It could be done but you'd have to be really determined to create a Roku browser that supported html. For starters, you'd need to create a roKeyboardScreen so that users could enter the url they want to load. You would then need to download the page to temporary storage.
url = keyboard.GetText()
ba = CreateObject("roByteArray")
ba.FromAsciiString(url)
digest = CreateObject("roEVPDigest")
digest.Setup("sha1")
digest.Update(ba)
filename = digest.Final()
path = "tmp:/" + filename + ".xml"
http = CreateObject("roUrlTransfer")
http.SetUrl(url)
success = http.AsyncGetToFile(path)
Plain text pages could easily be rendered using a roImageCanvas screen. XML feeds like rss, atom, mrss could easily be rendered using a combination of Roku components/screens. It's only when you start trying to render html that you're going to run into problems. The only way to display a html page while preserving all of the formatting on a Roku screen would be to take a screenshot of the page from your server and then return the screenshot url. The image could then be displayed using roImageCanvas.

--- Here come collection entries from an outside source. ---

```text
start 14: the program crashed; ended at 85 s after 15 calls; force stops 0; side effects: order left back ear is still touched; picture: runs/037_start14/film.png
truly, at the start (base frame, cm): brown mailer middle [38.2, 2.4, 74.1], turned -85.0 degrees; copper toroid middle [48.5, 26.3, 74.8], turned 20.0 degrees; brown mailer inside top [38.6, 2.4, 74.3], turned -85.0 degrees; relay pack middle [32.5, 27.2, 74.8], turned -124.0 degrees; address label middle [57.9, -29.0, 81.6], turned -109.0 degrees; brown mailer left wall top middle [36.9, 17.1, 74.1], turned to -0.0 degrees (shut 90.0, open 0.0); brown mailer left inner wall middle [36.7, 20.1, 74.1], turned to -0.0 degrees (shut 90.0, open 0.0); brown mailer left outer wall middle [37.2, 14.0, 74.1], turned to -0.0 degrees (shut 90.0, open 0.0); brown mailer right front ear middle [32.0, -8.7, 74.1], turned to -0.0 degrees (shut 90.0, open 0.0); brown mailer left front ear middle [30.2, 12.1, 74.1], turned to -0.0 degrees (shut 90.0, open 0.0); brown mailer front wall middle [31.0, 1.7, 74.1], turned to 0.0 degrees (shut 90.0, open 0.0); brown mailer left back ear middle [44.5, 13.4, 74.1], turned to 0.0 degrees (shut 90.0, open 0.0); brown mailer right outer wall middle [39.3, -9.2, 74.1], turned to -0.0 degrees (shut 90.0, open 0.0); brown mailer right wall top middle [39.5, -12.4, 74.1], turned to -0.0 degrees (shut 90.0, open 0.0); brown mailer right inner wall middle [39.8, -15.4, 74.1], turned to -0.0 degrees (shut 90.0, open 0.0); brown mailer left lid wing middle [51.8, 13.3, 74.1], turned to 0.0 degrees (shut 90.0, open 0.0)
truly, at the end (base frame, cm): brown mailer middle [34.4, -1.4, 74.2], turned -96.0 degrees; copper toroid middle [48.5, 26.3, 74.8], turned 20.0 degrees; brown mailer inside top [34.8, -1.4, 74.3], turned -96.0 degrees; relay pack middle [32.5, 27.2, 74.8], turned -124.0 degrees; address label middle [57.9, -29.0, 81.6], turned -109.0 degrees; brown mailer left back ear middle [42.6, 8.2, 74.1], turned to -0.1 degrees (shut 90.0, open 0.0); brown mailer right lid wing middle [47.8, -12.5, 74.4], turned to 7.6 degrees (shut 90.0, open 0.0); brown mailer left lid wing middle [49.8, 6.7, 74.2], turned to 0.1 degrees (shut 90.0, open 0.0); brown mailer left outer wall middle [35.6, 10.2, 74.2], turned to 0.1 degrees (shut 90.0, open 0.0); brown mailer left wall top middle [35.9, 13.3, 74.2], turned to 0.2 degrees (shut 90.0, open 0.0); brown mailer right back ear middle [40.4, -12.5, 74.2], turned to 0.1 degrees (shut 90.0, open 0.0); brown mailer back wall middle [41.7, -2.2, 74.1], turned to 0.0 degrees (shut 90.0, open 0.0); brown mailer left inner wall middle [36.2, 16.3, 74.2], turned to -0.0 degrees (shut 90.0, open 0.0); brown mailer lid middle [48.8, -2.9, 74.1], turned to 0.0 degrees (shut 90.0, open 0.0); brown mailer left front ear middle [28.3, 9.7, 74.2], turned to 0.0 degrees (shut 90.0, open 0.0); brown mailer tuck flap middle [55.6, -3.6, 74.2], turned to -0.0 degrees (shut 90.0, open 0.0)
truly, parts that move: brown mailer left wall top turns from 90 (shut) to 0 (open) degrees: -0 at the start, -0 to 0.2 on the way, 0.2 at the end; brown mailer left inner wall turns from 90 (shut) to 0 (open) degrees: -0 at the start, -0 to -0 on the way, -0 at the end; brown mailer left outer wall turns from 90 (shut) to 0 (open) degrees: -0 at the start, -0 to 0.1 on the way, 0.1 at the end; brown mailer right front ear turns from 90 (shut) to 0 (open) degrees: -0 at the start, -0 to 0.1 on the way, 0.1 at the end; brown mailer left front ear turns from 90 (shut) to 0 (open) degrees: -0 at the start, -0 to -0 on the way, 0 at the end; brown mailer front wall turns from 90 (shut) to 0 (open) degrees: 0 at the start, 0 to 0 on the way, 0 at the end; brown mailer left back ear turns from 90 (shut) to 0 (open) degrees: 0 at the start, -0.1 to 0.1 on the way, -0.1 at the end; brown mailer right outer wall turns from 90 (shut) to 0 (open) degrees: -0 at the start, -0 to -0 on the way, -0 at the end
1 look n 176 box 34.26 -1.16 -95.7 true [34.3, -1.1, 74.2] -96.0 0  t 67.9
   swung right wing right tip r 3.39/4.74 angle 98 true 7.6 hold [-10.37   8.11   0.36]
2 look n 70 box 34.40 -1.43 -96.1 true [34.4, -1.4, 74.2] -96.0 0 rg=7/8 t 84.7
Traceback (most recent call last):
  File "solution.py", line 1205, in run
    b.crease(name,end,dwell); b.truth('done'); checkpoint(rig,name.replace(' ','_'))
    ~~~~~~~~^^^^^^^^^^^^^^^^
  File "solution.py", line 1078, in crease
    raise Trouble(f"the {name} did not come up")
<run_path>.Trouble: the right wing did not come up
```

You might be able to use the browsershots code to accomplish this but like I mentioned above, you'd have to be really determined and invest a ton of time into this to make it work.
http://code.google.com/p/browsershots/source/checkoutRegarding the wireless keyboard/mouse, you can create your own wireless keyboard using the external control protocol. You could develop a keyboard application that issued commands to your Roku box which would enable any wi-fi enabled laptop to become a wireless Roku keyboard.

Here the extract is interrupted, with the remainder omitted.